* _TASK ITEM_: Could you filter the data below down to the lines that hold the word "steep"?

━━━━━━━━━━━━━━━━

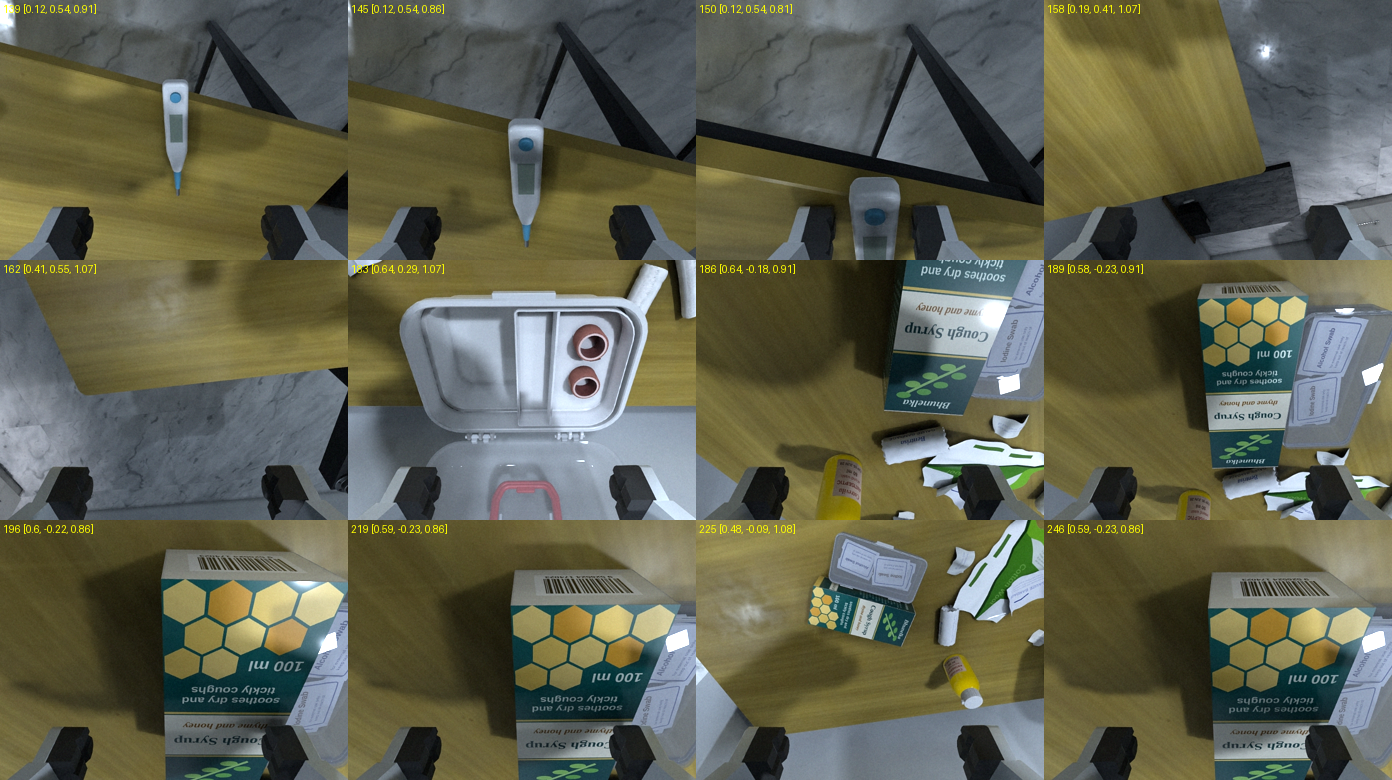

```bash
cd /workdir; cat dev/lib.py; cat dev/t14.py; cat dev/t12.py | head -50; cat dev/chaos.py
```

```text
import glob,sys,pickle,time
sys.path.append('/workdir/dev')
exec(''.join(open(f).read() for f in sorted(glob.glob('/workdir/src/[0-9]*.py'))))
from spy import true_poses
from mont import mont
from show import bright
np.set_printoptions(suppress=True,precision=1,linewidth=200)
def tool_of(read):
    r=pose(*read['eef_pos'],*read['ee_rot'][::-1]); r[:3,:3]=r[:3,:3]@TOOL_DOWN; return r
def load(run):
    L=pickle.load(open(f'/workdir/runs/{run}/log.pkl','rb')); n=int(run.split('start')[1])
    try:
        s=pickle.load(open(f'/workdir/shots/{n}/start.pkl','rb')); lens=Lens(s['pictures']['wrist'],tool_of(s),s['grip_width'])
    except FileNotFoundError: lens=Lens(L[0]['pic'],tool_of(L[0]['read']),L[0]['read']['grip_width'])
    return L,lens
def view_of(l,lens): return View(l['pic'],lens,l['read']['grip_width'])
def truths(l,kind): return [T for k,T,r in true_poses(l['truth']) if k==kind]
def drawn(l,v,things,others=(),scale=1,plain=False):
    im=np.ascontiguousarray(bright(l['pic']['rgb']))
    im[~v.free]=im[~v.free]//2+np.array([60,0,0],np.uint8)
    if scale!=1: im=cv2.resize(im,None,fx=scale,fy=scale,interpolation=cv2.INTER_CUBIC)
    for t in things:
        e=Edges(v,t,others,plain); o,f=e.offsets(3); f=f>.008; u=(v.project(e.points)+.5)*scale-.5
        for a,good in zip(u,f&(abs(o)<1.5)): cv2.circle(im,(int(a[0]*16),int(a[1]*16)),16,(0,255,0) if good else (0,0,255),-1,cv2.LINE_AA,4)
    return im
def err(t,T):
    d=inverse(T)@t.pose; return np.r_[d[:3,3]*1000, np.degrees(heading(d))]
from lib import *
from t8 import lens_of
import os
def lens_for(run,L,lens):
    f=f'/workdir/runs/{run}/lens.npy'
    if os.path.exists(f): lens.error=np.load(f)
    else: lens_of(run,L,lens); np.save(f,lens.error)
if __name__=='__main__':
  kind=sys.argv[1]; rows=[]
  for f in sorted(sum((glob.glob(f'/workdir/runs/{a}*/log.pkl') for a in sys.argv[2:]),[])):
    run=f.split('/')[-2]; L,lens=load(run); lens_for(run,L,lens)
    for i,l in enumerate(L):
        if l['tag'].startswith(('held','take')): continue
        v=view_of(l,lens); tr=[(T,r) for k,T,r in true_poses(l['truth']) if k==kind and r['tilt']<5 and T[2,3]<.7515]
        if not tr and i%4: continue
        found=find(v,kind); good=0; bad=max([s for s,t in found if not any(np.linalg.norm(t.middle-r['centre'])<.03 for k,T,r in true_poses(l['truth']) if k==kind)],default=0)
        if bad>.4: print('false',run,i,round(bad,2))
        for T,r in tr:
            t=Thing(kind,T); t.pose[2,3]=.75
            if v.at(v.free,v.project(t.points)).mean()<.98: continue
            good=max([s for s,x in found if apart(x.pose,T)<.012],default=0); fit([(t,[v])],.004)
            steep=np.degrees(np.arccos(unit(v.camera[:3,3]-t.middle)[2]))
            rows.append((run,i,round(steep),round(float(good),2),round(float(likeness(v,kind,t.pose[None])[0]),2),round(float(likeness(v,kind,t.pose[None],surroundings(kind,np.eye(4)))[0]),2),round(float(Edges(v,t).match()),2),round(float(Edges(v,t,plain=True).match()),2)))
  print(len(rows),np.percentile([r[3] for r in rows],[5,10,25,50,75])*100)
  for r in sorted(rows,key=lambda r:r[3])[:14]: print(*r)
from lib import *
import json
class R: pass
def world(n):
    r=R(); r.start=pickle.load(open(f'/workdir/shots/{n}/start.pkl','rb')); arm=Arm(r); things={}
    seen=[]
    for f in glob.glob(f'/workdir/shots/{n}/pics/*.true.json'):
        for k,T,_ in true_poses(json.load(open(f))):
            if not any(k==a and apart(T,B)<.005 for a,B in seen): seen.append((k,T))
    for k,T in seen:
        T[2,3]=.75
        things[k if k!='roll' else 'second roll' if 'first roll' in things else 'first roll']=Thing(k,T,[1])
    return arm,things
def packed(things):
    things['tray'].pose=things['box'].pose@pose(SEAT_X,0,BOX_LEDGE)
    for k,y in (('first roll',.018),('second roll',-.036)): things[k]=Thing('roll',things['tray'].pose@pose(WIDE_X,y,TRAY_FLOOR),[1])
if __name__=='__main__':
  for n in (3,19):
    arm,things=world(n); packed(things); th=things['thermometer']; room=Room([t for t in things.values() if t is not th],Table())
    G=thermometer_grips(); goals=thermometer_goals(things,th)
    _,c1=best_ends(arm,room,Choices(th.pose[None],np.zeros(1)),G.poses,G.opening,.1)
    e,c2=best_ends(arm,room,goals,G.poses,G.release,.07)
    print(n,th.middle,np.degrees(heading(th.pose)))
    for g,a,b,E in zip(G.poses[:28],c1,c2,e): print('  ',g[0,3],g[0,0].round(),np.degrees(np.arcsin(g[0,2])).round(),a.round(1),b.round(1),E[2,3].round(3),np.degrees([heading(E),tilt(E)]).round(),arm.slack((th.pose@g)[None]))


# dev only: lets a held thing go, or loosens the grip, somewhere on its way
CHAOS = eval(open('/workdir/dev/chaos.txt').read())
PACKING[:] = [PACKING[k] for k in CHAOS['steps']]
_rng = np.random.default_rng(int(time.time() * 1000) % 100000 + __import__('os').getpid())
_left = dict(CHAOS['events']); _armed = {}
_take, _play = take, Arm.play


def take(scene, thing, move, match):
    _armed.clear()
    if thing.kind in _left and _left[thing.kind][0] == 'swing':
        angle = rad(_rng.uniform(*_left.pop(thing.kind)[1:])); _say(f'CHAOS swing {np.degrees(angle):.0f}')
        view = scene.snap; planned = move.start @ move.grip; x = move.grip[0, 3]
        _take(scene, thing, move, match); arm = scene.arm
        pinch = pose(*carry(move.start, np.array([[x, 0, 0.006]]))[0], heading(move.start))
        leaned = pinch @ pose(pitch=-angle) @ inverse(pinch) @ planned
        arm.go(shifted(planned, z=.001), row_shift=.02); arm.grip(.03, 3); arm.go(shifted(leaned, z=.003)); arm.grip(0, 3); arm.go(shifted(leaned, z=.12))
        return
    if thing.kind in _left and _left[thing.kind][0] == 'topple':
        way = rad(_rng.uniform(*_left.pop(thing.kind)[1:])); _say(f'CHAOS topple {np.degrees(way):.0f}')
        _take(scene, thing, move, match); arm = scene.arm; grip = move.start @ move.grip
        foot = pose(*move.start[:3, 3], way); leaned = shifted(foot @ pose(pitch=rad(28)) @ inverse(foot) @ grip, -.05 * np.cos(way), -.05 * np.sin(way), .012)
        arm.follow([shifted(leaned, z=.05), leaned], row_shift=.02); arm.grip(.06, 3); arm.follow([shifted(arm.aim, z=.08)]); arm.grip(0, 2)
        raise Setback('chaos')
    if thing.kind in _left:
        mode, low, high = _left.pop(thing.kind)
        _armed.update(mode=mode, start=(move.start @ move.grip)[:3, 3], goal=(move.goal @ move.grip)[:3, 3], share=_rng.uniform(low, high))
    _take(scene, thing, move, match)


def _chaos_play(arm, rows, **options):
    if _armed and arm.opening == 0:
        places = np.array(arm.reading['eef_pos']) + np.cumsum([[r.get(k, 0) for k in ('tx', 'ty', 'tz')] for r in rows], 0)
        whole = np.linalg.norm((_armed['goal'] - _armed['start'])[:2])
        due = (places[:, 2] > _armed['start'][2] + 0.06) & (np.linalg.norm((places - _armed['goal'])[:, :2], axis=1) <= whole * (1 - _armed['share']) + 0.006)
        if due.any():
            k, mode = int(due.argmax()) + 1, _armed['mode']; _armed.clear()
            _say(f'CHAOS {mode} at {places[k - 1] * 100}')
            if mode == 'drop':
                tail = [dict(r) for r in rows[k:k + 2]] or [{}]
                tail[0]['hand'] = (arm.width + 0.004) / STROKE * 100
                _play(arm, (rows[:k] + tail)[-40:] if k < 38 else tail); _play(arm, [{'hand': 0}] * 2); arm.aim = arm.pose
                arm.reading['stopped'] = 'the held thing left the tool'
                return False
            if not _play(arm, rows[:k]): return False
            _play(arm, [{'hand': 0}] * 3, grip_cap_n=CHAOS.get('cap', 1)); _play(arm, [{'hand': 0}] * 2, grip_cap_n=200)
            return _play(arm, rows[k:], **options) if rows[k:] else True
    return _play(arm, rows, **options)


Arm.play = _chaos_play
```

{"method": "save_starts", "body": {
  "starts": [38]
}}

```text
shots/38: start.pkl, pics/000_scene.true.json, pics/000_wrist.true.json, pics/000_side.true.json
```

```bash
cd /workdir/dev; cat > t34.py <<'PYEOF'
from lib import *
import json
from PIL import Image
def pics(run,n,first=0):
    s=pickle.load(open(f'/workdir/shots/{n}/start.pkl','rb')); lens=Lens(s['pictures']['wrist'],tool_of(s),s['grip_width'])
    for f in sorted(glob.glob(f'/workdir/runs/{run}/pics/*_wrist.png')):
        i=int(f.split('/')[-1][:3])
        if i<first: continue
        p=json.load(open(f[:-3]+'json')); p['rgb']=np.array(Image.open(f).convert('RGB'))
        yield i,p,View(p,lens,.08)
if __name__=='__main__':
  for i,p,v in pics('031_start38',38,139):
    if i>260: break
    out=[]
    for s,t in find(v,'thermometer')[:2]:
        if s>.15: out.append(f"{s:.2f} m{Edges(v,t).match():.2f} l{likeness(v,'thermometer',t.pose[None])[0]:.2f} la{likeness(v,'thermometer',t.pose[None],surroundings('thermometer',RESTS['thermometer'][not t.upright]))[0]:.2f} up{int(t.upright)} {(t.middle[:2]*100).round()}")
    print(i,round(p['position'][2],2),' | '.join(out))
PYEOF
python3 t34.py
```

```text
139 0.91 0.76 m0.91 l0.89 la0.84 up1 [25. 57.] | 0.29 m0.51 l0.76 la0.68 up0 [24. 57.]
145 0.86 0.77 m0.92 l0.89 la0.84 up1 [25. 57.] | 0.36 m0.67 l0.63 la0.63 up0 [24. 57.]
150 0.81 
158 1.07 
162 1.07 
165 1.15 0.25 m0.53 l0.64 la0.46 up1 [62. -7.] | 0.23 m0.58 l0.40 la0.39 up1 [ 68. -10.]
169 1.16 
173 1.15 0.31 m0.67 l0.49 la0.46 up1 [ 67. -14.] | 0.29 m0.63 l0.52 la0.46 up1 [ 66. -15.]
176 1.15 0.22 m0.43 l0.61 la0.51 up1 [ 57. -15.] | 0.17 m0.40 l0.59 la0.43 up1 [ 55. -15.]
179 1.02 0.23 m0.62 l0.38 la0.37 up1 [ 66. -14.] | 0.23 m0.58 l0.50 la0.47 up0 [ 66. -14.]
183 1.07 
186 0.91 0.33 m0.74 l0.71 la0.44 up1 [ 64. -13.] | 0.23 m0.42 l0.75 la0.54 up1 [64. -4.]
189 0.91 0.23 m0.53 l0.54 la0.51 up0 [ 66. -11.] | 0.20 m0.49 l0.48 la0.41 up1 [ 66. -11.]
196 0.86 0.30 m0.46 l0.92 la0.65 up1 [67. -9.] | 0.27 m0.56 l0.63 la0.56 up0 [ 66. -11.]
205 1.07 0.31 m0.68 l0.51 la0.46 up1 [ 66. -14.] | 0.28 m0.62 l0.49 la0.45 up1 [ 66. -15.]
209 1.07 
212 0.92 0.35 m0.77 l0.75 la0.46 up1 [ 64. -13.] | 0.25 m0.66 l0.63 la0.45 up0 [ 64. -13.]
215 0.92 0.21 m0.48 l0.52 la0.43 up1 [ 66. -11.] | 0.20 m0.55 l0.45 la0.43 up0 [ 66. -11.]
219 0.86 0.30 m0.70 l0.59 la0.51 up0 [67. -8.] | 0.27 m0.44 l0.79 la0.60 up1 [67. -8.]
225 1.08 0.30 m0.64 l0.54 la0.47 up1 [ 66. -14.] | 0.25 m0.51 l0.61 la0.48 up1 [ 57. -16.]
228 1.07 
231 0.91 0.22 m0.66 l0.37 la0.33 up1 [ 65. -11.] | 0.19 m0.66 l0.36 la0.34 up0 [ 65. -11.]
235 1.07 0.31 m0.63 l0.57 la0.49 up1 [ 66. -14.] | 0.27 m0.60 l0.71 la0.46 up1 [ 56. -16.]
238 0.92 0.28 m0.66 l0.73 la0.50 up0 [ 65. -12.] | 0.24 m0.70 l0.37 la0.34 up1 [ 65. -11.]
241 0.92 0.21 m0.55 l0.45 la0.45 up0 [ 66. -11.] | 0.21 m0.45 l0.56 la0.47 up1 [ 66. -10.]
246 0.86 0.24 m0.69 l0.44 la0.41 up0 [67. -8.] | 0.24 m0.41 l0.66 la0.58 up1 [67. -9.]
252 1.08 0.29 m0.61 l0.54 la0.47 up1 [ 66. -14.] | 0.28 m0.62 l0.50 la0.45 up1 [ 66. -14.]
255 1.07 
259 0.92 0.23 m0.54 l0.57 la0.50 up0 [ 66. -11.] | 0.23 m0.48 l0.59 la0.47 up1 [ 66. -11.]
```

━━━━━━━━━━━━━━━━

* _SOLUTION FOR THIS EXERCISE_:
            steep=np.degrees(np.arccos(unit(v.camera[:3,3]-t.middle)[2]))
            rows.append((run,i,round(steep),round(float(good),2),round(float(likeness(v,kind,t.pose[None])[0]),2),round(float(likeness(v,kind,t.pose[None],surroundings(kind,np.eye(4)))[0]),2),round(float(Edges(v,t).match()),2),round(float(Edges(v,t,plain=True).match()),2)))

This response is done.